Will John Key still be loved come December? Can National's
dream run in the polls keep on keeping on through 2010 and
into election year, especially now the economic recession
seems to be (almost) over?
What has so far been a comparatively easy ride for Mr Key
from here on starts to get much more bumpy.
The time has come to do the difficult stuff.
The Key Government faces its Waterloo.
It will be damned if it is doesn't do something major by way
of reform this year - especially regarding tax policy.
It may be equally damned if it does.
An early sign of Mr Key's willingness to move out of his
comfort zone is his taking on the teachers head-on over
national standards for literacy and numeracy in primary
schools.
But the more accurate gauge of his acceptance that doing
something means upsetting someone will come next week when
Parliament resumes with the Prime Minister's formal statement
of his Government's priorities and policies for the months
ahead.
Neither Mr Key nor his Finance Minister Bill English is
giving much away ahead of Tuesday.
But as much as can be discerned, the day should be labelled
"Big Tuesday" given the apparent scale of the policy agenda
which Mr Key will sketch out, though still only in pretty
broad outline.
Next year being election year rules out National doing
anything then that might spell serious political trouble.
That means the difficult and the unpopular will have to be
done this year.
However, Mr Key has also promised action to spur what he
calls a "step-change" in the economy.
That is going to require something truly special and
innovative.
The days when National promised to tweak the Resource
Management Act as a fig leaf to cover the poverty of its
economic thinking are long gone.
The pressure to come up with policy with real cut-through has
been intensified by the end of the recession.
Last year's sticking-plaster solutions, such as Mr Key's Job
Summit, could be excused as the new Government responded to
potential economic meltdown.
National can no longer postpone tackling what it promised it
would fix - the underlying structural crisis in the New
Zealand economy.
All of the above is making Tuesday look more and more like a
defining moment for Mr Key's prime ministership as his
administration moves beyond implementing its manifesto
promises and into fresh territory policy-wise.

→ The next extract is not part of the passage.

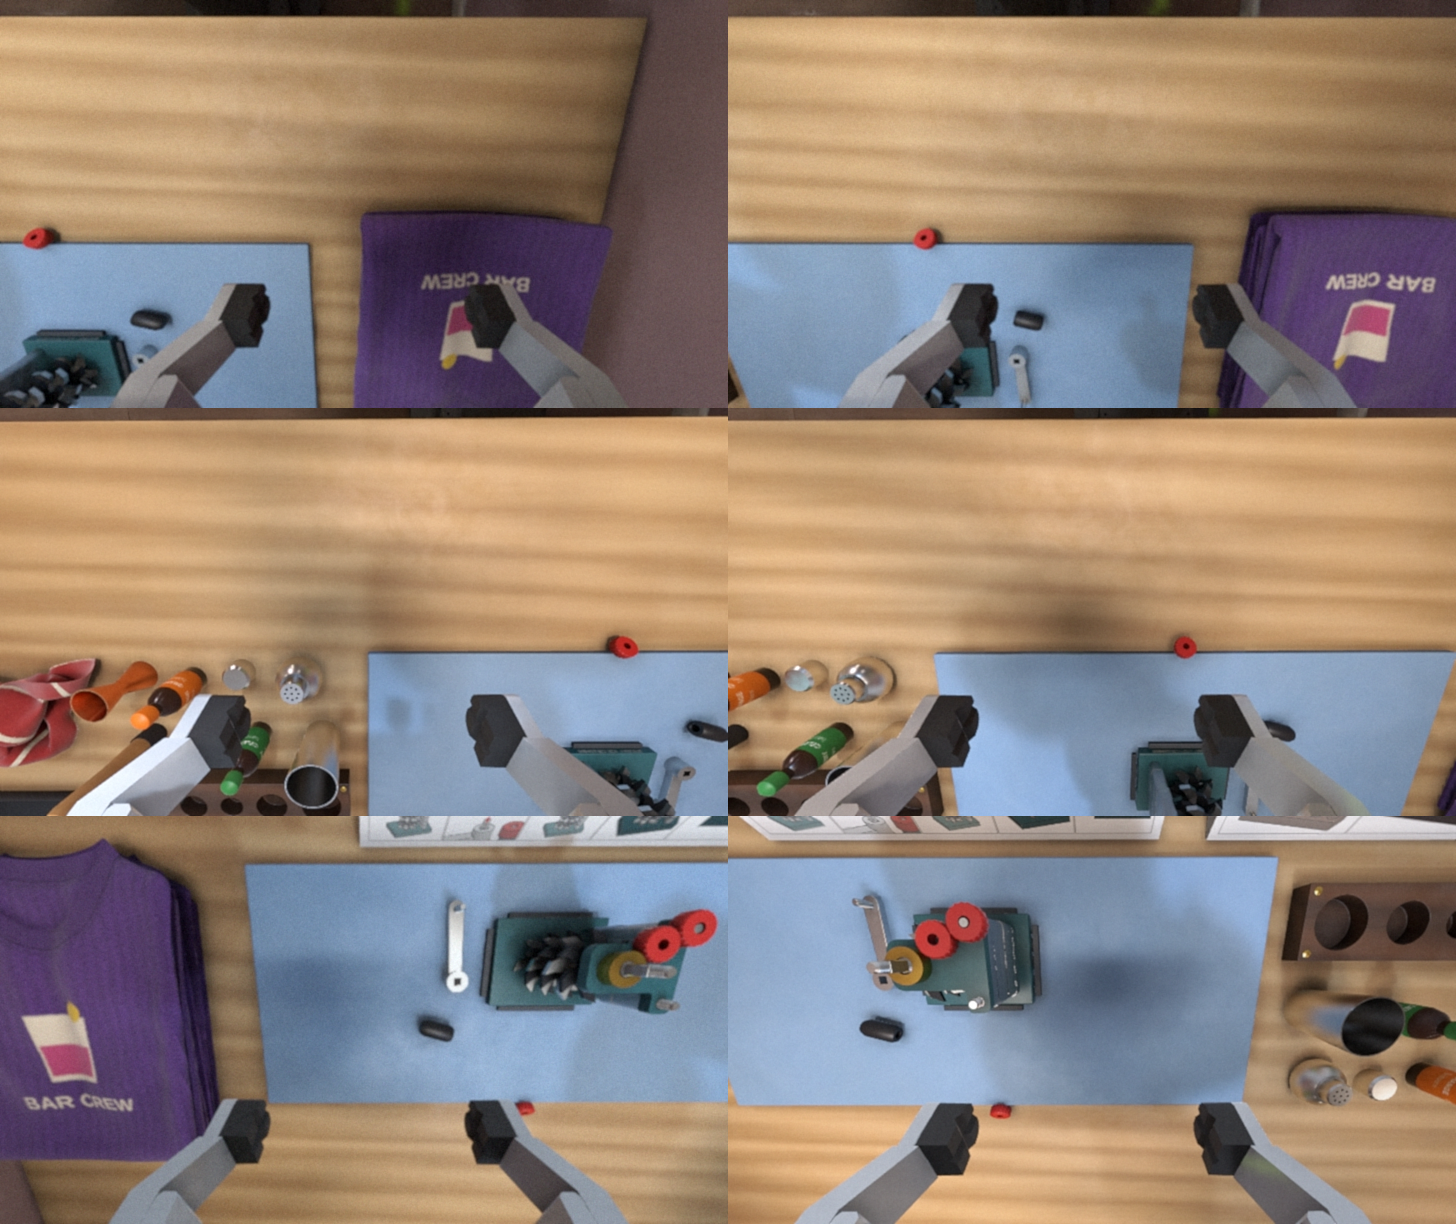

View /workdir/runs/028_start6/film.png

Some of the new stuff will be popular. Some of it won't.
The going was inevitably going to get tougher this year
anyway as tolerance and patience with a new government begins
to fade.
That could be seen by the reaction to this week's
unexpectedly high spike in jobless numbers to 1999 levels.
It is apparent in the tug-of-war over national standards.
There is a feeling within the Government that the teachers
are using their opposition to National's plan as a bargaining
chip in forthcoming pay talks.
Like others across the State Sector whose pay is for
negotiation this year, they are likely to be disappointed.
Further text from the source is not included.